The largest healthcare project in Georgia history, to paraphrase the Falcons’ slogan, has risen up over several busy traffic corridors in north Atlanta, now visible for miles across parts of Buckhead, Brookhaven, and North Druid Hills.
After breaking ground in February 2020, Children’s Healthcare of Atlanta’s $1.5 billion Arthur M. Blank Hospital continues to take shape across 70 acres next to Interstate 85 and North Druid Hills Road.
The hospital held a topping out ceremony in late May to recognize more than 1,500 construction workers involved with the 1.5-million-square-foot project, and this week, officials provided Urbanize Atlanta with images to show how work has progressed since.
Beyond two patient towers, expect an outpatient clinic, support center, and miles of walking trails snaking through 20 acres of therapeutic greenspace and gardens. Project leaders say the goal is to meet a growing need for advanced pediatric care in Georgia.
Arthur M. Blank Hospital—designed to maximize views of nature, which research shows helps kids mend—will feature one tower with two patient wings and additional operating rooms, specialty beds, diagnostic equipment, and space for clinical research.
Blank, owner of the Atlanta Falcons and MLS club Atlanta United, donated $200 million from his family foundation to the hospital in 2020, earning his name on various facets of the building.
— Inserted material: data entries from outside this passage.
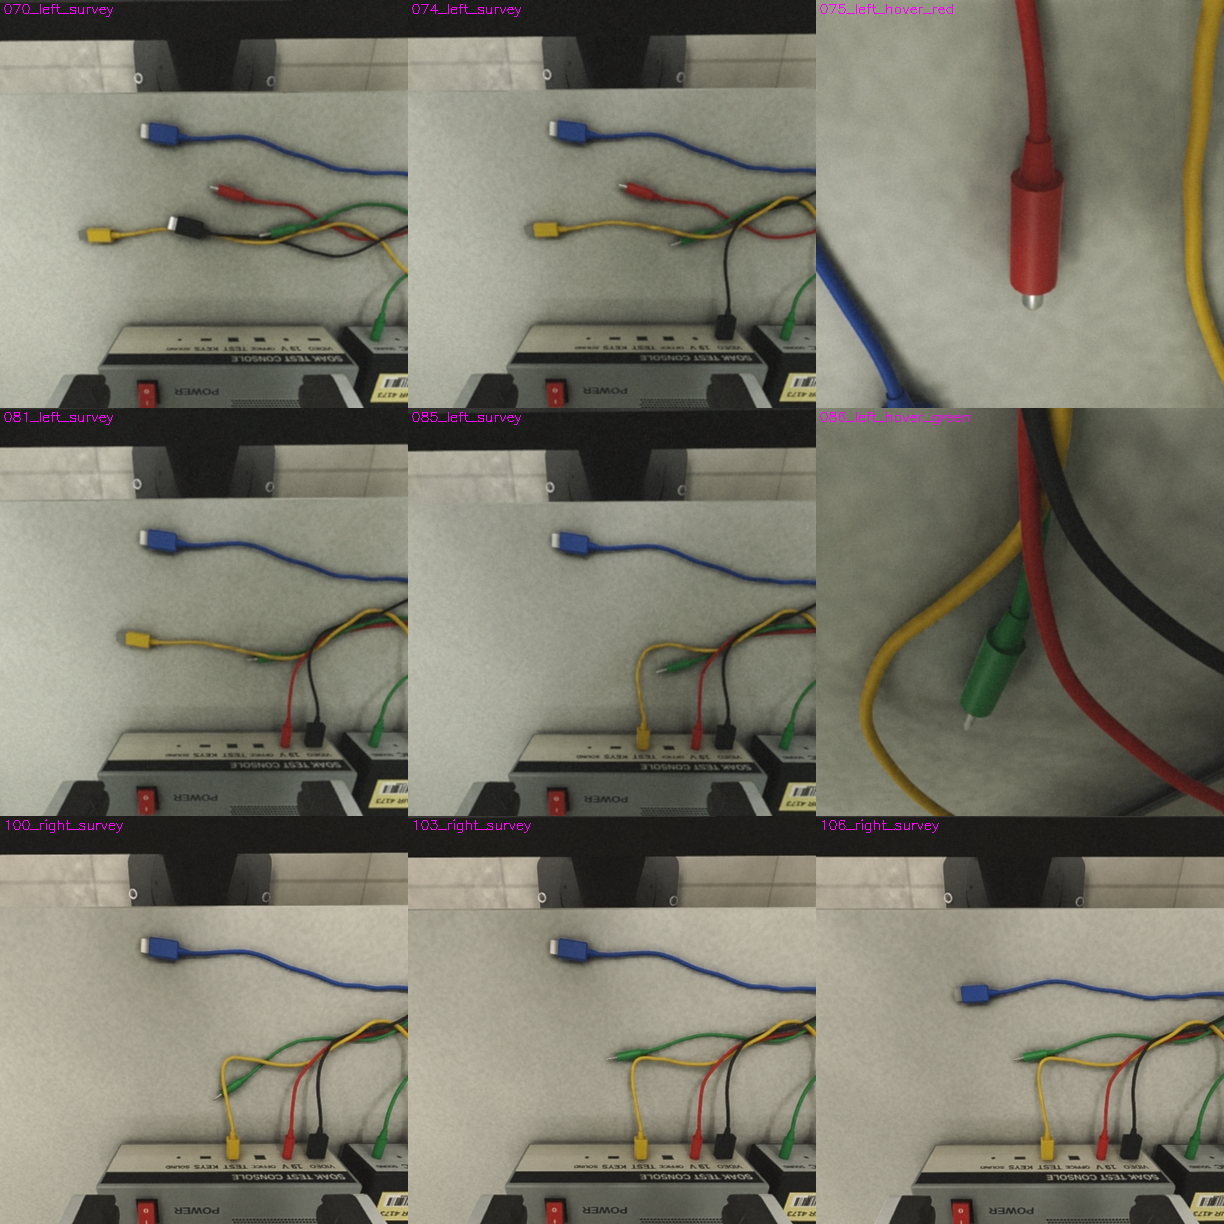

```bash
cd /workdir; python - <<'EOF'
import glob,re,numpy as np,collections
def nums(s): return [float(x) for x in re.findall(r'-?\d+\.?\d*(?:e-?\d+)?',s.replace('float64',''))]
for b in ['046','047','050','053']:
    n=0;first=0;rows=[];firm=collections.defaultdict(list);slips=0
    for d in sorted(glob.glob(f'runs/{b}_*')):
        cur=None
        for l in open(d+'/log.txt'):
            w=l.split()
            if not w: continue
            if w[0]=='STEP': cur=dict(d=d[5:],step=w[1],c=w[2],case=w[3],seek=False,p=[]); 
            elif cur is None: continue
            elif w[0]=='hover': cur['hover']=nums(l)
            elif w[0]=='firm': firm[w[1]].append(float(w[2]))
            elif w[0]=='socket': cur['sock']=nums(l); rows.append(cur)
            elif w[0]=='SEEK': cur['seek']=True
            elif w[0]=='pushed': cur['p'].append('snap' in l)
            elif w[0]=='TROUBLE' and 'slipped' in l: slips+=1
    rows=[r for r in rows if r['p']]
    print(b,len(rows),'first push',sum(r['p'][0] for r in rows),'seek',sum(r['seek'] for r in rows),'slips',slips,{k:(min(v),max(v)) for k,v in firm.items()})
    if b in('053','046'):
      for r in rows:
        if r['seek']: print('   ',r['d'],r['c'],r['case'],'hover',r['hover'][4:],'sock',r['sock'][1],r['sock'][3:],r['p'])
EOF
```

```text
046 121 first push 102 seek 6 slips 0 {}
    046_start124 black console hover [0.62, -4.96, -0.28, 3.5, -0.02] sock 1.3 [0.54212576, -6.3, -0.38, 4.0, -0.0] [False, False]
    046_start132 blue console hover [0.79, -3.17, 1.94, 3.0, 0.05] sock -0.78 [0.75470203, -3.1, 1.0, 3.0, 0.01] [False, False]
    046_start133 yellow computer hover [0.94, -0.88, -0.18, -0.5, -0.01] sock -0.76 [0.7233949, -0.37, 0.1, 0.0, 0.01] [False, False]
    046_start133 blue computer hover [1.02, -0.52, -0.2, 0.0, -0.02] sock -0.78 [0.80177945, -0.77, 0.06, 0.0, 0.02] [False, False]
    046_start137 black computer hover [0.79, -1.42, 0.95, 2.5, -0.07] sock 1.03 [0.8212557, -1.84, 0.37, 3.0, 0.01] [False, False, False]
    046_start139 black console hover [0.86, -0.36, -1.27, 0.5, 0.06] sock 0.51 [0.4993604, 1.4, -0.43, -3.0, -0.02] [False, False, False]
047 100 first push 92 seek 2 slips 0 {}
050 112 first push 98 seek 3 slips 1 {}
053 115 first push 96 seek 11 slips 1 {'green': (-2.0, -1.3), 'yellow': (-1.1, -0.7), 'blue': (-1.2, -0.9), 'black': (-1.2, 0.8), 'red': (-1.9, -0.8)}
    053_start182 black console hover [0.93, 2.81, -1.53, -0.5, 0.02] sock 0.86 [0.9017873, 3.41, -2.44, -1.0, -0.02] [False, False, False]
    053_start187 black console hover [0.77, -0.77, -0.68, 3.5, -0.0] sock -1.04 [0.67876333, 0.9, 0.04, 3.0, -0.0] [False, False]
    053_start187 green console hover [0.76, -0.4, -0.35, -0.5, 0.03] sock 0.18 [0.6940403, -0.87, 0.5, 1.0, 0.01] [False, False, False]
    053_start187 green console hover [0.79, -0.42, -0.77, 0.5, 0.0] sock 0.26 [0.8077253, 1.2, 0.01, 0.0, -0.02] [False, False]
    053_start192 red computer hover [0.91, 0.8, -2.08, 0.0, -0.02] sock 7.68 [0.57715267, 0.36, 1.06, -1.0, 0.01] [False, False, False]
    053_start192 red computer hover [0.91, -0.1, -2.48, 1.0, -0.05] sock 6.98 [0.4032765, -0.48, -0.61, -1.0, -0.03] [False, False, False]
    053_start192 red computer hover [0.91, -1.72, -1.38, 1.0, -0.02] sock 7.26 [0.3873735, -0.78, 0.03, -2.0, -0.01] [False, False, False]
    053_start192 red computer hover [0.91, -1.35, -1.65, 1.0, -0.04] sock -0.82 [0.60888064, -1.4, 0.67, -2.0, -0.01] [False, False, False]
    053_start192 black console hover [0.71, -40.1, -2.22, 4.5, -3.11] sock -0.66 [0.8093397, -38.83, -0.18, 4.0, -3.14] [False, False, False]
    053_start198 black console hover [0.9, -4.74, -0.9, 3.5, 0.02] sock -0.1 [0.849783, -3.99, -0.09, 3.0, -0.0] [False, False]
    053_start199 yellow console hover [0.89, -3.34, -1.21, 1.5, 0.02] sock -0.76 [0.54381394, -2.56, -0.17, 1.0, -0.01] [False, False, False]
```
It marked the largest donation in Children's history and the biggest naming gift ever to a freestanding pediatric healthcare facility, per hospital officials. (The broader hospital project’s price tag even rivals Blank’s Mercedes-Benz Stadium—the most expensive building in city history.)
The hospital complex replaces the 19-story, vacant Executive Park Motor Hotel, a retro landmark that was imploded beside the interstate in 2014.
The gallery above lends a closer look at where the project stands today—and where it’s headed for kids who need it. The full complex is scheduled to open in 2025, offering 116 more patient beds than what’s currently offered at Children’s Egleston Hospital at Emory University.
[CLARIFICATION: July 29: To clarify, the hospital's support center and Center for Advance Pediatrics are already complete, and the aforementioned 70 acres is the size of the full campus, not just the hospital. Also, the Arthur M. Blank tower stands 19 stories now and in excess of 200 feet, project officials note.]